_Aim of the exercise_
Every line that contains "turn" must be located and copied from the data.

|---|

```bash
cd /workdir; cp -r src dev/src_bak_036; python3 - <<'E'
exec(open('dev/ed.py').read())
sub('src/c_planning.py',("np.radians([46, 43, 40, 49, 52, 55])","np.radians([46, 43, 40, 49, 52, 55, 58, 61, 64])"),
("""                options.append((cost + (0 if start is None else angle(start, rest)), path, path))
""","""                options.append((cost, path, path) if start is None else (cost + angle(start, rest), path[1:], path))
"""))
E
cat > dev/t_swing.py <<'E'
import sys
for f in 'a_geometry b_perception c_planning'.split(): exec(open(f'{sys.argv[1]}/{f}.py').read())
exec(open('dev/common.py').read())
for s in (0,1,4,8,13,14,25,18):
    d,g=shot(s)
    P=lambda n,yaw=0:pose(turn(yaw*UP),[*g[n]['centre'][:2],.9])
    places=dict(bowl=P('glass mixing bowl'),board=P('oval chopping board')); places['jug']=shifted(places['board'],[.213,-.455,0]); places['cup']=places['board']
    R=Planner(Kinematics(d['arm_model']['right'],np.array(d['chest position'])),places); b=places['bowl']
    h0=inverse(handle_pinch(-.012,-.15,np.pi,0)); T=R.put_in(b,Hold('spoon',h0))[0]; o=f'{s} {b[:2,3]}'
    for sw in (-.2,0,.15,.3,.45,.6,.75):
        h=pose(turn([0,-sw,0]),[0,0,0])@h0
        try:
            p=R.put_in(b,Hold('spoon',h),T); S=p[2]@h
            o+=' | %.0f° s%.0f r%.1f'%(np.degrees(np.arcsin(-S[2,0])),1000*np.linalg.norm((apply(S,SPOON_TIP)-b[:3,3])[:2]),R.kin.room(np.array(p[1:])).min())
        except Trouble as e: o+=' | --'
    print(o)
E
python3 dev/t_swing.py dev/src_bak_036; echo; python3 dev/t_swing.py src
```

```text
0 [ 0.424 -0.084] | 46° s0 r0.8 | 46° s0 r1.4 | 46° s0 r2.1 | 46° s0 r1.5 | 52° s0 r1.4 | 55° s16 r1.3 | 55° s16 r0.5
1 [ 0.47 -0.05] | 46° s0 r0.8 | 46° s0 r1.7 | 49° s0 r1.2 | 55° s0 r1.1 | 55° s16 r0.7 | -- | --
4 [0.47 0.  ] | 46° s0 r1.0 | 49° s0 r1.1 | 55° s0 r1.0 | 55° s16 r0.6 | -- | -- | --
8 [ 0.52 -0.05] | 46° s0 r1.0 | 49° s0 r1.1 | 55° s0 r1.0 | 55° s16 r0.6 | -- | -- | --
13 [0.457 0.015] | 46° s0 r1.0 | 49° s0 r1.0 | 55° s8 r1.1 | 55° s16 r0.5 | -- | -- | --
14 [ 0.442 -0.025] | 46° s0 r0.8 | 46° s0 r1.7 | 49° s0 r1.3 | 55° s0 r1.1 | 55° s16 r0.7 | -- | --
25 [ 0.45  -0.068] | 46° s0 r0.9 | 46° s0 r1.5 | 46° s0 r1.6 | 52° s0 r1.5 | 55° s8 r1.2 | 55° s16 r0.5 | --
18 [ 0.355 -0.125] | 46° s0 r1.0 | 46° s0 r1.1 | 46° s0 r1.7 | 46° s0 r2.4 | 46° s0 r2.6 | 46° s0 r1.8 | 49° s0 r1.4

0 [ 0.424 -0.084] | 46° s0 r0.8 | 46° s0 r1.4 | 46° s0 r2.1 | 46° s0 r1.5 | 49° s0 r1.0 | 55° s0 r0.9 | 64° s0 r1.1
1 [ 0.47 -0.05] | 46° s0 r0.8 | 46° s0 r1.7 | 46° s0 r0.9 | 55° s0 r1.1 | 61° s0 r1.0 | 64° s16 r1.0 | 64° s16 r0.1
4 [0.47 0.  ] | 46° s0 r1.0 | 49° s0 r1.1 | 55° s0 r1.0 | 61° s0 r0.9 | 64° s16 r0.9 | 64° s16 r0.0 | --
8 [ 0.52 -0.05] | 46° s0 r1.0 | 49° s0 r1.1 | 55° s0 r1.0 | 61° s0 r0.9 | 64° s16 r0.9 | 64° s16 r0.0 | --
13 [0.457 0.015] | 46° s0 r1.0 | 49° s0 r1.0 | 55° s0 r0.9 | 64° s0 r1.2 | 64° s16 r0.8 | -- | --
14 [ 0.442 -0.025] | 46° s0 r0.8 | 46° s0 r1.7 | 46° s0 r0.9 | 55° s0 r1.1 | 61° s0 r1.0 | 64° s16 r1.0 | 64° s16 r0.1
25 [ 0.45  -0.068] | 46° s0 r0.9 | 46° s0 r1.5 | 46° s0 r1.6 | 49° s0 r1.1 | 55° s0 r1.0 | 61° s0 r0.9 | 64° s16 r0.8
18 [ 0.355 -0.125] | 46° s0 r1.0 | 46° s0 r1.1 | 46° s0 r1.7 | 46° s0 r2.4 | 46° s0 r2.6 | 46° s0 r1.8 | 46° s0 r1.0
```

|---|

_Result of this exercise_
    P=lambda n,yaw=0:pose(turn(yaw*UP),[*g[n]['centre'][:2],.9])
        h=pose(turn([0,-sw,0]),[0,0,0])@h0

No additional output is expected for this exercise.